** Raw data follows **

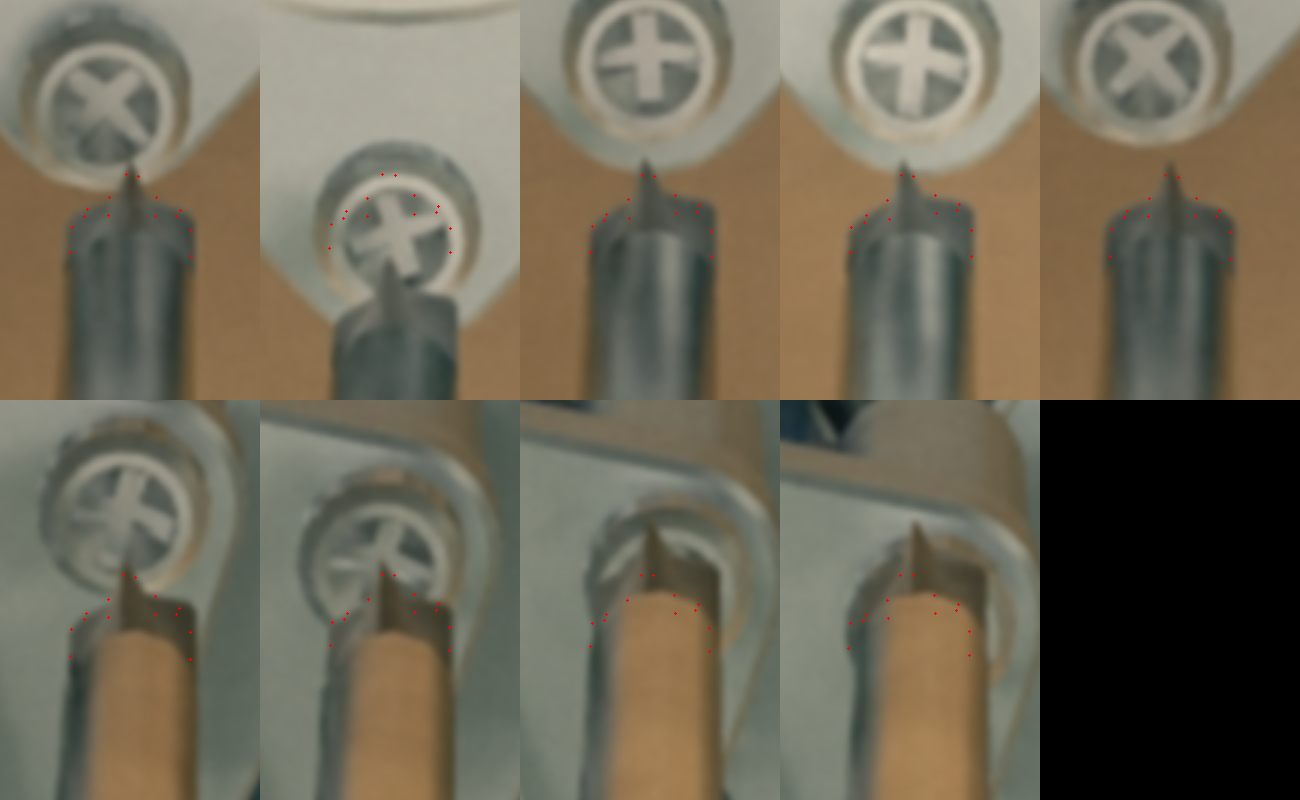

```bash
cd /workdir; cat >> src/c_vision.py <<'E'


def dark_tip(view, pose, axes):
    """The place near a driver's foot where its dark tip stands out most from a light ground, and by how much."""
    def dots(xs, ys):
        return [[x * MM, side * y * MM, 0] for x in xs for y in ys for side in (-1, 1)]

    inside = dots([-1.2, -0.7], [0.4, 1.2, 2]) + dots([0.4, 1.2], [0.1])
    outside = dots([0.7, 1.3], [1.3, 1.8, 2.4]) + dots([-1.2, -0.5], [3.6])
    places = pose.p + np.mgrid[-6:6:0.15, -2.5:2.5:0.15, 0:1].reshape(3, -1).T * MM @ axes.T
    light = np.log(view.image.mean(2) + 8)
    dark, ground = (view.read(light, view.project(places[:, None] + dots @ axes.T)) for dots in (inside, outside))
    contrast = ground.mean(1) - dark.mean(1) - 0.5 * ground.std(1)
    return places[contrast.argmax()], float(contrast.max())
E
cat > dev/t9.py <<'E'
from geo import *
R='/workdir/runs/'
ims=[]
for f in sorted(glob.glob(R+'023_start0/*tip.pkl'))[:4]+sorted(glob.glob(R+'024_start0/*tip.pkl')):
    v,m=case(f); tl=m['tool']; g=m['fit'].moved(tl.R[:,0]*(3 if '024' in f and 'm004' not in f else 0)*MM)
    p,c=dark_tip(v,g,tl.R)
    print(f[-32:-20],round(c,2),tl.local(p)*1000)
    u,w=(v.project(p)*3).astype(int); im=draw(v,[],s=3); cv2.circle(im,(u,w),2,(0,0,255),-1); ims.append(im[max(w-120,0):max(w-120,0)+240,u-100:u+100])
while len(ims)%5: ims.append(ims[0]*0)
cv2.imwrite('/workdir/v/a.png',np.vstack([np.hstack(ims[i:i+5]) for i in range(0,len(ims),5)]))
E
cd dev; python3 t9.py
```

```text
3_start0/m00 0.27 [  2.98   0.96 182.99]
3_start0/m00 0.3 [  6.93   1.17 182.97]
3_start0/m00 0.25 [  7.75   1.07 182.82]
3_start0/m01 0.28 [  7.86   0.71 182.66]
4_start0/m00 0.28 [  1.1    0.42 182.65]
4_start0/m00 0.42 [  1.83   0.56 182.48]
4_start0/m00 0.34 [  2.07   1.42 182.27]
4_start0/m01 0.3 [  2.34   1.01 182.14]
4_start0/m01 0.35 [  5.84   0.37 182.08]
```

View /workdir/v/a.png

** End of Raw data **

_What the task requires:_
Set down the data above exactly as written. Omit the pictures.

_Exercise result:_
```bash
cd /workdir; cat >> src/c_vision.py <<'E'


def dark_tip(view, pose, axes):
    """The place near a driver's foot where its dark tip stands out most from a light ground, and by how much."""
    def dots(xs, ys):
        return [[x * MM, side * y * MM, 0] for x in xs for y in ys for side in (-1, 1)]

    inside = dots([-1.2, -0.7], [0.4, 1.2, 2]) + dots([0.4, 1.2], [0.1])
    outside = dots([0.7, 1.3], [1.3, 1.8, 2.4]) + dots([-1.2, -0.5], [3.6])
    places = pose.p + np.mgrid[-6:6:0.15, -2.5:2.5:0.15, 0:1].reshape(3, -1).T * MM @ axes.T
    light = np.log(view.image.mean(2) + 8)
    dark, ground = (view.read(light, view.project(places[:, None] + dots @ axes.T)) for dots in (inside, outside))
    contrast = ground.mean(1) - dark.mean(1) - 0.5 * ground.std(1)
    return places[contrast.argmax()], float(contrast.max())
E
cat > dev/t9.py <<'E'
from geo import *
R='/workdir/runs/'
ims=[]
for f in sorted(glob.glob(R+'023_start0/*tip.pkl'))[:4]+sorted(glob.glob(R+'024_start0/*tip.pkl')):
    v,m=case(f); tl=m['tool']; g=m['fit'].moved(tl.R[:,0]*(3 if '024' in f and 'm004' not in f else 0)*MM)
    p,c=dark_tip(v,g,tl.R)
    print(f[-32:-20],round(c,2),tl.local(p)*1000)
    u,w=(v.project(p)*3).astype(int); im=draw(v,[],s=3); cv2.circle(im,(u,w),2,(0,0,255),-1); ims.append(im[max(w-120,0):max(w-120,0)+240,u-100:u+100])
while len(ims)%5: ims.append(ims[0]*0)
cv2.imwrite('/workdir/v/a.png',np.vstack([np.hstack(ims[i:i+5]) for i in range(0,len(ims),5)]))
E
cd dev; python3 t9.py
```

```text
3_start0/m00 0.27 [  2.98   0.96 182.99]
3_start0/m00 0.3 [  6.93   1.17 182.97]
3_start0/m00 0.25 [  7.75   1.07 182.82]
3_start0/m01 0.28 [  7.86   0.71 182.66]
4_start0/m00 0.28 [  1.1    0.42 182.65]
4_start0/m00 0.42 [  1.83   0.56 182.48]
4_start0/m00 0.34 [  2.07   1.42 182.27]
4_start0/m01 0.3 [  2.34   1.01 182.14]
4_start0/m01 0.35 [  5.84   0.37 182.08]
```

View /workdir/v/a.png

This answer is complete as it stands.